Our new device is called "/dev/sdb1"

Step #2 - Partition the disk with fdisk. (Create Physical Disk)

fdisk /dev/sdb1
m - to see all the command options
n - to add the new partition
p - to make it a primary partition
1 - to make it the 1st partition
First cylinder (1-41773, default 1):  PRESS ENTER
Last cylinder, +cylinders or +size{K,M,G} (1-41773, default 41773): PRESS ENTER

***NOW WE NEED change the partition's system id
t - to change the partition's system type
L - to list all the system type
FOR LVM type 8e
8e - for LVM PRESS ENTER
w - to write table to disk and exit.

STEP #3 - Create a Physical Volume with pvcreate.

pvscan - will show you the physical volumes.
PV /dev/sda2   VG vg_redhat62   lvm2 [69.51 GiB / 0    free]
  Total: 1 [69.51 GiB] / in use: 1 [69.51 GiB] / in no VG: 0 [0   ]

As you can see our new physical disk does not show up.  It will show up after we create a physical volume.
pvcreate /dev/sdb1 - creates the physical volume.
 Writing physical volume data to disk "/dev/sdb1"
  Physical volume "/dev/sdb1" successfully created
pvscan - will now show our new physical volume
 PV /dev/sda2   VG vg_redhat62     lvm2 [69.51 GiB / 0    free]
  PV /dev/sdb1                      lvm2 [320.00 GiB]
  Total: 2 [389.51 GiB] / in use: 1 [69.51 GiB] / in no VG: 1 [320.00 GiB]

STEP #4 - Create the Volume Group
 vgcreate vg_data /dev/sdb1 - This creates the Volume Group.  give it a name and point it to your physical disk.
  Volume group "vg_data" successfully created
You can run either vgscan or vgdisplay to see your new Volume Group.

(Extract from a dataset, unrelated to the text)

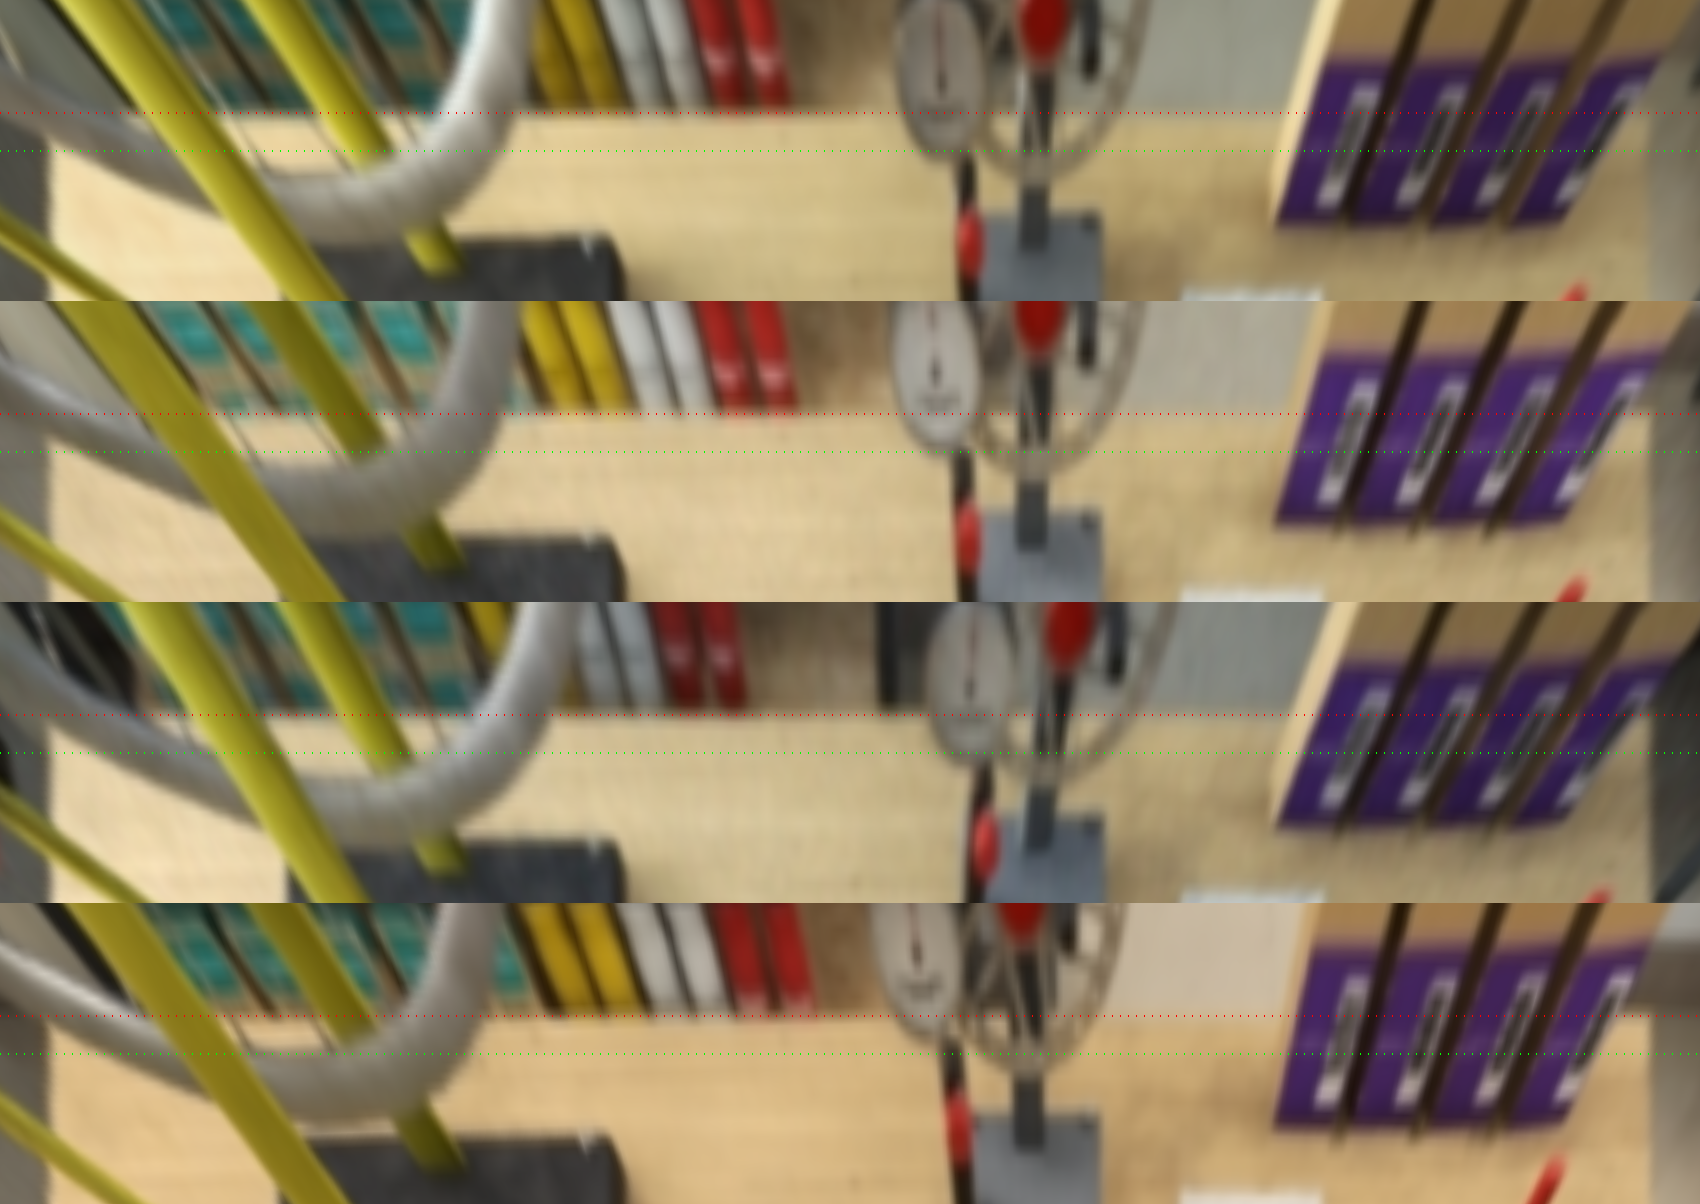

STEP #5 - Create a Logical Volume
lvcreate -l 100%FREE -n lg_data vg_data - This creates the Logical Volume.
  Logical volume "lg_data" created
The "-l 100%FREE" mean to use 100% of available space and "-n" is for naming.  So I called the new Logical Volume "lg_data" and pointed it to my new Volume Group "vg_data".

To check on the new Logical Volume run either lvscan or lvdisplay.
lvscan
  ACTIVE            '/dev/vg_data/lg_data' [320.00 GiB] inherit
  ACTIVE            '/dev/vg_redhat62/lv_root' [33.14 GiB] inherit
  ACTIVE            '/dev/vg_redhat62/lv_home' [28.67 GiB] inherit
  ACTIVE            '/dev/vg_redhat62/lv_swap' [7.70 GiB] inherit

STEP #6 - Format the new Logical Volume
 mkfs.ext4 -m 0 /dev/vg_data/lg_data - File type is ext4 the "-m 0" don't reserve disk space for superuser. It save 5%
mke2fs 1.41.12 (17-May-2010)
Filesystem label=
OS type: Linux
Block size=4096 (log=2)
Fragment size=4096 (log=2)
Stride=0 blocks, Stripe width=0 blocks
20971520 inodes, 83885056 blocks
0 blocks (0.00%) reserved for the super user
First data block=0
Maximum filesystem blocks=4294967296
2560 block groups
32768 blocks per group, 32768 fragments per group
8192 inodes per group
Superblock backups stored on blocks:
        32768, 98304, 163840, 229376, 294912, 819200, 884736, 1605632, 2654208,
        4096000, 7962624, 11239424, 20480000, 23887872, 71663616, 78675968

Writing inode tables: done
Creating journal (32768 blocks): done
Writing superblocks and filesystem accounting information: done

This filesystem will be automatically checked every 32 mounts or
180 days, whichever comes first.  Use tune2fs -c or -i to override.

STEP #7 - Mount the Logical Volume
Create a directory that you want to mount the volume to.
mkdir data
mount /dev/vg_data/lg_data /data

These steps created a physical disk, a physical volume, a Volume group, a Logical volume, formatted the volume and mounted it.
 df -h
Filesystem            Size  Used Avail Use% Mounted on
/dev/mapper/vg_redhat62-lv_root
                       33G  2.5G   29G   9% /
tmpfs                 2.8G  272K  2.8G   1% /dev/shm
/dev/sda1             485M   53M  407M  12% /boot
/dev/mapper/vg_redhat62-lv_home
                       29G  174M   27G   1% /home
/dev/mapper/vg_data-lg_data
                      315G  195M  299G   1% /data

As you can see are new LVM is listed last and is mounted.